Global LNG contracting rush leaves Asian importers in tight spot
A resurgence in LNG contracting is expected to result in many more deals being signed in the coming months as LNG importers in Asia and Europe, portfolio players and trading houses look to lock in long-term LNG prices before they start to rise again.
Asian LNG importers are seeking the protection of long-term contracts due to the volatility of spot markets, while European energy companies and utilities are looking to tie up gas supply to replace Russian volumes in the years ahead.
The market has decidedly moved in favor of LNG sellers. The narrative being pushed by LNG producers, both US LNG exporters and oil-linked producers like the Middle East, is that if Asian buyers do not lock in volumes in the next few months for post-2025 supply, they will lose out to Europe.
Some deals between South Korean importers and US LNG suppliers were announced at the World Gas Conference 2022 in Daegu last month, but several more purchases by Asian firms have not been made public. Counterparties are in various stages of negotiating more sale and purchase agreements, both new deals as well as old ones that are being finalized and which are likely to materialize in the coming months.
Japan’s gas buyers are being driven by the need to switch out Russian volumes and expiring contracts, Chinese firms are covering spot exposure and securing demand from new LNG terminals, Indian companies need affordable gas to replace spot imports and some Southeast Asian firms are looking to enter the gas market for the first time.
Keeping natural gas prices low and affordable will be key to creating new demand and ensuring the role of gas in decarbonization, several executives said at the recent World Gas Conference in South Korea
European buyers are hesitant to lock-in firm 20-year SPAs. Their gas requirement is focused in the short- to medium-term, with an eye on accelerating their switch to renewables in the long-term. They are worried both about the impact of gas on net-zero goals and whether they will even need large volumes of gas for longer than 10 years.
Portfolio players and traders have proposed to step in and assume the volume risk in long-term deals by shifting supply to Asia, but they are likely to demand much lower prices and price slopes than are being offered.
Meanwhile, pricing for long-term contracts appear to be on the rise.

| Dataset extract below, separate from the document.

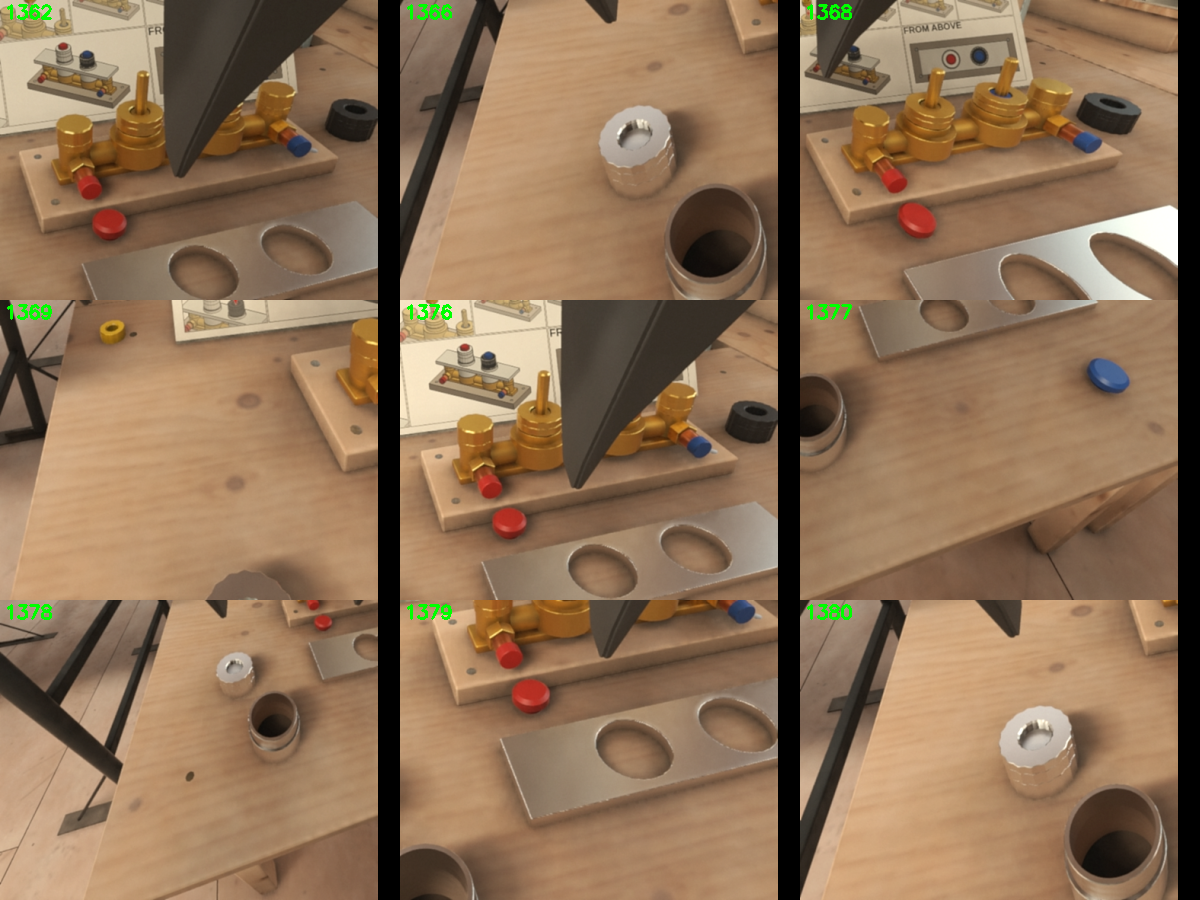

So far, US LNG projects linked to Henry Hub, which have some of the largest LNG expansion capacity to bring onstream from 2025 onward, have benefited the most and signed the most number of SPAs with Asian buyers.
The flexibility and optimality of US LNG cargoes, geographical diversification and the competitiveness of Henry Hub-based prices compared to both oil-indexed and spot LNG in the current market are working strongly in their favor.
While US project developers are just happy to be in a sweet spot, Qatar and other oil-linked LNG sellers are making the most of their strong negotiating position and are pushing hard for higher price slopes.
Offers in the market are in the vicinity of 15% Dated Brent, although no deals have been made public at these record levels.
Although US LNG prices may have set the price floor for long-term contracts, assuming oil and spot LNG prices remain high, traditional producers like Qatar and Australia still enjoy a distinct shipping advantage and supply certainty at a time when energy security is paramount.
Spot vs long-term
Any Asian buyer looking for short-term contracts before 2024-2025 is in a precarious situation. Southeast Asian utilities said they had been offered one-year contracts at slopes of as much as 25% Dated Brent for the next couple of years, much higher than their pain threshold of around $15/MMBtu.
Several executives admitted they were unsure how long the market will remain in favor of producers and argued that keeping natural gas prices low and affordable was key to creating new demand and ensuring the role of gas in decarbonization.
A sustained period of $20/MMBtu LNG will either incentivize the energy transition to renewables, or a reverse fuel switching to coal, depending on the policy framework of local economies.
LNG markets had to eventually tighten as part of the traditional commodity cycle after several years of rock-bottom LNG prices that even saw cargo cancellations to balance supply. The Ukraine crisis has only served to speed up the upward price trajectory to peak price levels, several long-term market observers pointed out.
With the number of liquefaction projects going into FID and the amount of new LNG production expected post-2025, the market is quite likely to slip into another period of low spot prices and high LNG supply, exacerbated by the shift to renewables.
This leaves importers with the age-old predicament: if a country has to introduce gas into the energy mix or a utility is planning a large wave of gas-fired power generation after 2025, should it lock in an SPA in the current market or just wait till prices fall again?